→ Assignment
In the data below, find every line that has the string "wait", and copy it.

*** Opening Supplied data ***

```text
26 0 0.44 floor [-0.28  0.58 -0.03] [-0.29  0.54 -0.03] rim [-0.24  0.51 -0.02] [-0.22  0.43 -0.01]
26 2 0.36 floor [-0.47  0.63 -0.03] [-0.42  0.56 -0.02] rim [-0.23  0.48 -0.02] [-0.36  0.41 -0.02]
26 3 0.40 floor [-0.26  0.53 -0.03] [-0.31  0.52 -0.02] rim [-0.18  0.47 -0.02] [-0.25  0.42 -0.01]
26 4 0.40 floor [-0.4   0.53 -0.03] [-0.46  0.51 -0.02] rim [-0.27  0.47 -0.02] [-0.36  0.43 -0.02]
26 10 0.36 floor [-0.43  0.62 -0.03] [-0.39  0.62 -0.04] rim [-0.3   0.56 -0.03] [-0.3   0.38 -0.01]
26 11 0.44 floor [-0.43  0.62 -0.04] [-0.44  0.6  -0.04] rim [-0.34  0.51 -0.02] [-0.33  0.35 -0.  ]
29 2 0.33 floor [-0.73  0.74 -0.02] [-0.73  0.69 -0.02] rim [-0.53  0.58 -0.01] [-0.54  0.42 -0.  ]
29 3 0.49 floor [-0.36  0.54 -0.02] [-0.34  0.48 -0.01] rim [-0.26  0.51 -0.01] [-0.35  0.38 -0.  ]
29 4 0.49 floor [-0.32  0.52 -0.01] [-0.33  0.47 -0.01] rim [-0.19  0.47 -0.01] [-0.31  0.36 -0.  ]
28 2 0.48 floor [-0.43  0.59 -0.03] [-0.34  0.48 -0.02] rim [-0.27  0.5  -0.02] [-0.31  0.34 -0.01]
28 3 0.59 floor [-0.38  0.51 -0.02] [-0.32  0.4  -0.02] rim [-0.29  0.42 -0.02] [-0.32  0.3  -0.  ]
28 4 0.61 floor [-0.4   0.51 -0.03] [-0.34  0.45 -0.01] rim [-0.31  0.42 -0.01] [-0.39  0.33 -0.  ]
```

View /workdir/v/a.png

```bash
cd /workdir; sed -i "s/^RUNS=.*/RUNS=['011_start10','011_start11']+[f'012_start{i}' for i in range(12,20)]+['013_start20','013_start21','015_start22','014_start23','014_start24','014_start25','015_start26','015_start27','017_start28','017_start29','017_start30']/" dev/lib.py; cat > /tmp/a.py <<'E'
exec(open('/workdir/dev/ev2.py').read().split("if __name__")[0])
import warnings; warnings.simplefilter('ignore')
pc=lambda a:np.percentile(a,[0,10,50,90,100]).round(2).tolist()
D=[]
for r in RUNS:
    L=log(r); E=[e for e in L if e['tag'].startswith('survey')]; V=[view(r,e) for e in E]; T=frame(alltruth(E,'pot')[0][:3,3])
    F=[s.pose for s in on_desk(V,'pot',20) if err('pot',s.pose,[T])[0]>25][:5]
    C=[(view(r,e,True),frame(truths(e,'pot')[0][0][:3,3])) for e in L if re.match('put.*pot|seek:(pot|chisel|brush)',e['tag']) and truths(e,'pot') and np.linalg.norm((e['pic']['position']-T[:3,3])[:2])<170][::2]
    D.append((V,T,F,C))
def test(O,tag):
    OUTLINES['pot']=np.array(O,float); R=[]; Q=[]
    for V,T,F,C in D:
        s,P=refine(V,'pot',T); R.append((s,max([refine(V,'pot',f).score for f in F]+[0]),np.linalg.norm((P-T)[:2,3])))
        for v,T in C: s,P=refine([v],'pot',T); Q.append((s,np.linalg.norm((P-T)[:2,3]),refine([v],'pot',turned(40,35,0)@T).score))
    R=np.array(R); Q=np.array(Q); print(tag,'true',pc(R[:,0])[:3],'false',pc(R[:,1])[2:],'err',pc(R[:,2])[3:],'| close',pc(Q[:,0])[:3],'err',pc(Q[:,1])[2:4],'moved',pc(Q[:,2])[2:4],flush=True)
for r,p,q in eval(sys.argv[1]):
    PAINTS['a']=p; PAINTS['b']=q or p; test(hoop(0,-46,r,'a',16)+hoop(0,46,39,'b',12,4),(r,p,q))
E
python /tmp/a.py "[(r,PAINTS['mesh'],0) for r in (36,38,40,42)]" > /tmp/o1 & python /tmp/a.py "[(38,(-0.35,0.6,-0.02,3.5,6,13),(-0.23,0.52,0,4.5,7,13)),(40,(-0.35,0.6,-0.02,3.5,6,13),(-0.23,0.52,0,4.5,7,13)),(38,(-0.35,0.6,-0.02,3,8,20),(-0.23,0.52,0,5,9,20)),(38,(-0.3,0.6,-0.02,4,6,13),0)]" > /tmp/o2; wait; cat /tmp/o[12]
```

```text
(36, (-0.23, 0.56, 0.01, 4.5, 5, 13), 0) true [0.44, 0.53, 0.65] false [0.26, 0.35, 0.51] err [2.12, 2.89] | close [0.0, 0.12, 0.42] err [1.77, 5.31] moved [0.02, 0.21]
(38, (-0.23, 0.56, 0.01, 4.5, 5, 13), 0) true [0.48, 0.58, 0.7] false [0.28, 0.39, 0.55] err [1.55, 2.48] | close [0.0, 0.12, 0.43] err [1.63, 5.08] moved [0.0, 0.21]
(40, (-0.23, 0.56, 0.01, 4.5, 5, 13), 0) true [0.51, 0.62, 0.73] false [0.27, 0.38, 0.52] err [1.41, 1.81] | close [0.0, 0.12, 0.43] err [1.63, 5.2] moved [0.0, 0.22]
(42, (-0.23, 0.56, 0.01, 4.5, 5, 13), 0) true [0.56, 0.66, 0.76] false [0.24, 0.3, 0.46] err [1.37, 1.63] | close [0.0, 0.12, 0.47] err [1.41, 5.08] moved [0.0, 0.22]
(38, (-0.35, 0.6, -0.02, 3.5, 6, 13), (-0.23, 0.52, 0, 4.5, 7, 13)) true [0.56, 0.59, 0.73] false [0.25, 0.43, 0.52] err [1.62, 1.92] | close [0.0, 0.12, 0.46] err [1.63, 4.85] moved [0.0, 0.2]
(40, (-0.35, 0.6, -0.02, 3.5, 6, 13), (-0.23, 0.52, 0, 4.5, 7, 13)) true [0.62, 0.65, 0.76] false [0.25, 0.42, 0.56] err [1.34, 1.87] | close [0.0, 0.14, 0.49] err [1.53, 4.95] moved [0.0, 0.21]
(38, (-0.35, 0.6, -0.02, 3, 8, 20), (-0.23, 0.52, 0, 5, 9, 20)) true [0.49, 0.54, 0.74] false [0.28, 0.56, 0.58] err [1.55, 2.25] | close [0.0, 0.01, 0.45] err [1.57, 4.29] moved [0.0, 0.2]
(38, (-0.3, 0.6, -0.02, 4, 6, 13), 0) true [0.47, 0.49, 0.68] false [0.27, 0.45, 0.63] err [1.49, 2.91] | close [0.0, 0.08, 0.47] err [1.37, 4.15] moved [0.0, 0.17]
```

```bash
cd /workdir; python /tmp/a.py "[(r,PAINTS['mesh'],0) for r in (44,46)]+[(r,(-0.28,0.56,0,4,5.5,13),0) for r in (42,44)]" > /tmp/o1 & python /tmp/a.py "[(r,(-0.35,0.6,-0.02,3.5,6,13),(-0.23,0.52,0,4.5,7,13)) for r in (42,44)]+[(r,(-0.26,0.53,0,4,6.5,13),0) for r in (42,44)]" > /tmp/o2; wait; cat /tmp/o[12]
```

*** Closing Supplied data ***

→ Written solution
python /tmp/a.py "[(r,PAINTS['mesh'],0) for r in (36,38,40,42)]" > /tmp/o1 & python /tmp/a.py "[(38,(-0.35,0.6,-0.02,3.5,6,13),(-0.23,0.52,0,4.5,7,13)),(40,(-0.35,0.6,-0.02,3.5,6,13),(-0.23,0.52,0,4.5,7,13)),(38,(-0.35,0.6,-0.02,3,8,20),(-0.23,0.52,0,5,9,20)),(38,(-0.3,0.6,-0.02,4,6,13),0)]" > /tmp/o2; wait; cat /tmp/o[12]
cd /workdir; python /tmp/a.py "[(r,PAINTS['mesh'],0) for r in (44,46)]+[(r,(-0.28,0.56,0,4,5.5,13),0) for r in (42,44)]" > /tmp/o1 & python /tmp/a.py "[(r,(-0.35,0.6,-0.02,3.5,6,13),(-0.23,0.52,0,4.5,7,13)) for r in (42,44)]+[(r,(-0.26,0.53,0,4,6.5,13),0) for r in (42,44)]" > /tmp/o2; wait; cat /tmp/o[12]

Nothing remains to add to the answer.